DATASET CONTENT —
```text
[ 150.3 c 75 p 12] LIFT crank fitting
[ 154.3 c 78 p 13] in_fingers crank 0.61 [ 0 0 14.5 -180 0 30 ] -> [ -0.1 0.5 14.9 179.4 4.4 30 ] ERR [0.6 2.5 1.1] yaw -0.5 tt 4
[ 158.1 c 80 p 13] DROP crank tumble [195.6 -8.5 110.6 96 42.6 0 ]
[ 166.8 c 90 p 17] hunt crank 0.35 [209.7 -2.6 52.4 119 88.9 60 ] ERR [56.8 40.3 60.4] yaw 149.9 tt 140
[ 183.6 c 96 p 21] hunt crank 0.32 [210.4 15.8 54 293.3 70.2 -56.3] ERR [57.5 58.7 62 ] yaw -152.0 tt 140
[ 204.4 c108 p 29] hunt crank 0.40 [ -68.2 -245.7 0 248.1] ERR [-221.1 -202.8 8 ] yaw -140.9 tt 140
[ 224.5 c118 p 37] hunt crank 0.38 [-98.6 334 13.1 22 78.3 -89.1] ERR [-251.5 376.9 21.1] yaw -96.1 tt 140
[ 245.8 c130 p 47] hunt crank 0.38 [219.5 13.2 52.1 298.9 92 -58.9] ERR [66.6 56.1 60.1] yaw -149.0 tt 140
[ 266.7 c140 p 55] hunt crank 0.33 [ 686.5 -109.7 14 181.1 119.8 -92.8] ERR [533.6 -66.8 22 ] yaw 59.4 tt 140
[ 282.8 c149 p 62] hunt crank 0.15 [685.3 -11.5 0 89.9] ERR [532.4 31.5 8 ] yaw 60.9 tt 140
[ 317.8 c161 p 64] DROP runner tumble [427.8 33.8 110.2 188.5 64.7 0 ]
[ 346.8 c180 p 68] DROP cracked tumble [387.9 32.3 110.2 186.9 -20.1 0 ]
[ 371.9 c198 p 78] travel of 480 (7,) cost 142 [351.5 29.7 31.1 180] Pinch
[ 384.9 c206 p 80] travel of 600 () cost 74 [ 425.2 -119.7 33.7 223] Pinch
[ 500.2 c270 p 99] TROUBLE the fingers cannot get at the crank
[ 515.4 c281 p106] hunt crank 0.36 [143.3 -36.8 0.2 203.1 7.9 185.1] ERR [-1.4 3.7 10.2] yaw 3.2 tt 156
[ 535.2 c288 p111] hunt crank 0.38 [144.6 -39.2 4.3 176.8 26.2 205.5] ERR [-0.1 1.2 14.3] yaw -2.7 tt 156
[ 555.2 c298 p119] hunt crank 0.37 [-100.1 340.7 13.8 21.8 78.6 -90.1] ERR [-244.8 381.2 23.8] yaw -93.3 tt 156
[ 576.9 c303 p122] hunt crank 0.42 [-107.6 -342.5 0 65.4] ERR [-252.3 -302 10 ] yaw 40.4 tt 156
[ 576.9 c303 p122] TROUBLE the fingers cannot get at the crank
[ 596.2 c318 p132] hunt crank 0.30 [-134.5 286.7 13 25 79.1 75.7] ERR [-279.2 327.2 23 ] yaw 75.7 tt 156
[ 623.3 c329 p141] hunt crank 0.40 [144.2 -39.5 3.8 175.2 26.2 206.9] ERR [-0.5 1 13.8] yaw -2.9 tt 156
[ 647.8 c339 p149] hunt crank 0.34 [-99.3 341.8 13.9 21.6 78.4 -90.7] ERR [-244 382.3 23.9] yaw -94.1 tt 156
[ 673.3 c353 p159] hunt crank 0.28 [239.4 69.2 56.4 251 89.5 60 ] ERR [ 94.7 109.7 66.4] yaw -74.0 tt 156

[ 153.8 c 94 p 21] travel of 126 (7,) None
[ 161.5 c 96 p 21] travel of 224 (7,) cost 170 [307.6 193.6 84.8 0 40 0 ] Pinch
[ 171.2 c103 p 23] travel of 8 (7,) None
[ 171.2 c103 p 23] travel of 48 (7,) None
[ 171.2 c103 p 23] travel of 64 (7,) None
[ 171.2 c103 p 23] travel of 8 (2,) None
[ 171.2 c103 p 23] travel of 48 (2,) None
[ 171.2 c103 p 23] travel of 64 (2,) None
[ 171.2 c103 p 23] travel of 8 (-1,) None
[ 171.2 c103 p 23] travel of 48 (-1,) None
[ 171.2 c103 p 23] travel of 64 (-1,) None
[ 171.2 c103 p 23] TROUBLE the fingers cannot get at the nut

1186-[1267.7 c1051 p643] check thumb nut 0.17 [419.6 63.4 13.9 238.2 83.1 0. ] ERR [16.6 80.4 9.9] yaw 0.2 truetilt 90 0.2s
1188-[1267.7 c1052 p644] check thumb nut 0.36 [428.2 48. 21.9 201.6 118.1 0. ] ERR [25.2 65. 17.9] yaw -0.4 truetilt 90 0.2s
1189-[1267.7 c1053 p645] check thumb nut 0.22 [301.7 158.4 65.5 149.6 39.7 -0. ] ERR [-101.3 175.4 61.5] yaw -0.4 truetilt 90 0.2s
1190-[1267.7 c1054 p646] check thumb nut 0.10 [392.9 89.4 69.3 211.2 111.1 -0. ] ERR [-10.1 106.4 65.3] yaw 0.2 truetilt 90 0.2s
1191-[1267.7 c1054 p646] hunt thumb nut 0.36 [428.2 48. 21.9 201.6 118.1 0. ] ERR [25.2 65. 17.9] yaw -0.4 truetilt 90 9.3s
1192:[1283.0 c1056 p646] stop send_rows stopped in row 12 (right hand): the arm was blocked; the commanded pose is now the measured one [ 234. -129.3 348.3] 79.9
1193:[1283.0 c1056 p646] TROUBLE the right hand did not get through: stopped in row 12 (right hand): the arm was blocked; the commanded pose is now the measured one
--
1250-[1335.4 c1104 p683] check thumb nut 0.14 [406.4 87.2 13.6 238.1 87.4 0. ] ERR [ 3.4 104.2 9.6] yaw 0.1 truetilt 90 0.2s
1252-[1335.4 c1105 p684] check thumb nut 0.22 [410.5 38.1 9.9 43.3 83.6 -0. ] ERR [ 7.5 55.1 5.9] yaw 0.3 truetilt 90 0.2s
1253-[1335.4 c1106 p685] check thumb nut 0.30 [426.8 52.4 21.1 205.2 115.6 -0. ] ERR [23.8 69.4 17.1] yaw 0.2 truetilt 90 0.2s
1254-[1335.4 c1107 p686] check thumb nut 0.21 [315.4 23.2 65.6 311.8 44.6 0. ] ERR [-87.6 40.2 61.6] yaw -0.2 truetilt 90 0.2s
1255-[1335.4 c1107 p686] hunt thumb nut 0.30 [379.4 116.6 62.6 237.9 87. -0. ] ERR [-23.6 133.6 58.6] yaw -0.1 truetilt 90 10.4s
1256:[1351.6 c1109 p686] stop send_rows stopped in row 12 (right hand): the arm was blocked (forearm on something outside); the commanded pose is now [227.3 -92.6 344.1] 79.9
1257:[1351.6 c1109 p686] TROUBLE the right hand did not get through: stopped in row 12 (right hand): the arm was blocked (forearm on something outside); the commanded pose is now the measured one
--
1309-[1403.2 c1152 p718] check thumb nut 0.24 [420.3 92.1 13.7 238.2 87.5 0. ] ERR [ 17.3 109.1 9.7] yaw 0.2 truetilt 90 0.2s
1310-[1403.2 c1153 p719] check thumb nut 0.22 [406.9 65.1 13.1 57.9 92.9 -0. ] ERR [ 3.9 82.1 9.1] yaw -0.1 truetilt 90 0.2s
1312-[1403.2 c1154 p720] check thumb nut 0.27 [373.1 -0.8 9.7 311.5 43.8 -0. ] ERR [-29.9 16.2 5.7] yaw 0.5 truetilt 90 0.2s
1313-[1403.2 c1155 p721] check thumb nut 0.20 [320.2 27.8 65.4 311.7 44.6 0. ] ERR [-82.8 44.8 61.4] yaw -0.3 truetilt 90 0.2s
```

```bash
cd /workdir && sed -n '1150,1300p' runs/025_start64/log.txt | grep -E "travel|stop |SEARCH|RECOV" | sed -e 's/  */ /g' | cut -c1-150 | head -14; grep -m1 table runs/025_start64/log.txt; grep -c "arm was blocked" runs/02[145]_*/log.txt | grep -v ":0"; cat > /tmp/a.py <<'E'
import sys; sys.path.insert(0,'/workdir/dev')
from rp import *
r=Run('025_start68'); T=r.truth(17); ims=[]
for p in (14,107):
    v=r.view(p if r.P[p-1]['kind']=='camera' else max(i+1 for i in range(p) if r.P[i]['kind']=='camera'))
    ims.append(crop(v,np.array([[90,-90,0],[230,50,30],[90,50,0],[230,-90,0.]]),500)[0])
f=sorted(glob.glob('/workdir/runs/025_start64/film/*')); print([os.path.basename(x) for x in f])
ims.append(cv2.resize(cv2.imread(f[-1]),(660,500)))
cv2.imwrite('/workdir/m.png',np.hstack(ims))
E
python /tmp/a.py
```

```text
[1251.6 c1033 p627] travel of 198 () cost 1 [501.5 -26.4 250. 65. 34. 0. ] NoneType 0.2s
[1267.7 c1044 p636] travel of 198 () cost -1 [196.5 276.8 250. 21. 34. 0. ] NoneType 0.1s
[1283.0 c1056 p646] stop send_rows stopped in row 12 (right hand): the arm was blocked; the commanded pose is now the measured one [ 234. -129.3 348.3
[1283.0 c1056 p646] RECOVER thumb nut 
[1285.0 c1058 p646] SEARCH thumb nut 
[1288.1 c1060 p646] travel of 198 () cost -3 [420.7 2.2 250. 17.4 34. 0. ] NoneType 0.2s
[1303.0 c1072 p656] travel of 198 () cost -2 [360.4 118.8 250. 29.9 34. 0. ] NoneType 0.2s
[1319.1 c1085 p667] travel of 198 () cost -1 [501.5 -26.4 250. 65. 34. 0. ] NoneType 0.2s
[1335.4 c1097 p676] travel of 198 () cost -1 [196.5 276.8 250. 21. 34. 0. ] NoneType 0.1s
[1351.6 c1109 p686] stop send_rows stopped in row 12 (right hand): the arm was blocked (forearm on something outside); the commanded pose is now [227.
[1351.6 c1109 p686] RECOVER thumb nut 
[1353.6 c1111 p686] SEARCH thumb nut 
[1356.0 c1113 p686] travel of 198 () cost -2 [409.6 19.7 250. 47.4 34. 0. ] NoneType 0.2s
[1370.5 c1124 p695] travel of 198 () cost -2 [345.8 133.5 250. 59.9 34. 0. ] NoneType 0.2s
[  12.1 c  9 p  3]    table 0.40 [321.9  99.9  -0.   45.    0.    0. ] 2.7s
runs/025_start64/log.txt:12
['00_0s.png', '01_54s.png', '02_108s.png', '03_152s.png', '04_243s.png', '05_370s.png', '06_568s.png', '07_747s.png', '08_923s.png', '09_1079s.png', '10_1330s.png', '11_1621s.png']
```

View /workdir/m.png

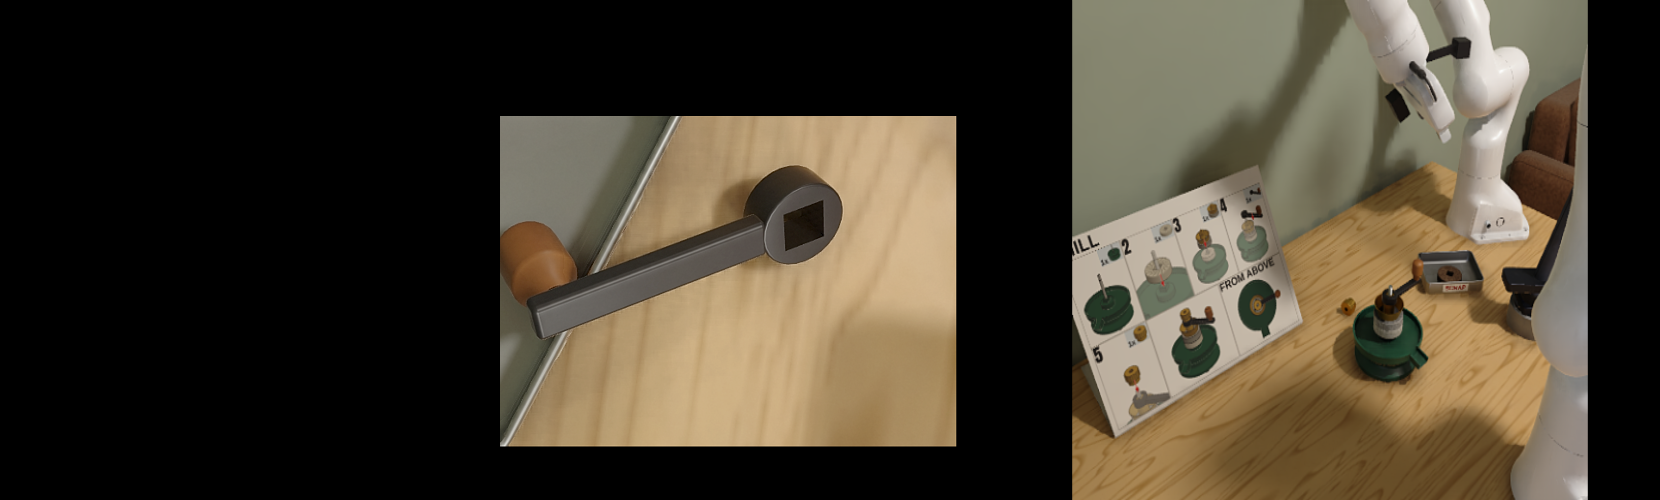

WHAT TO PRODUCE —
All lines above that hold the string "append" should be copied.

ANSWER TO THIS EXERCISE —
    ims.append(crop(v,np.array([[90,-90,0],[230,50,30],[90,50,0],[230,-90,0.]]),500)[0])
ims.append(cv2.resize(cv2.imread(f[-1]),(660,500)))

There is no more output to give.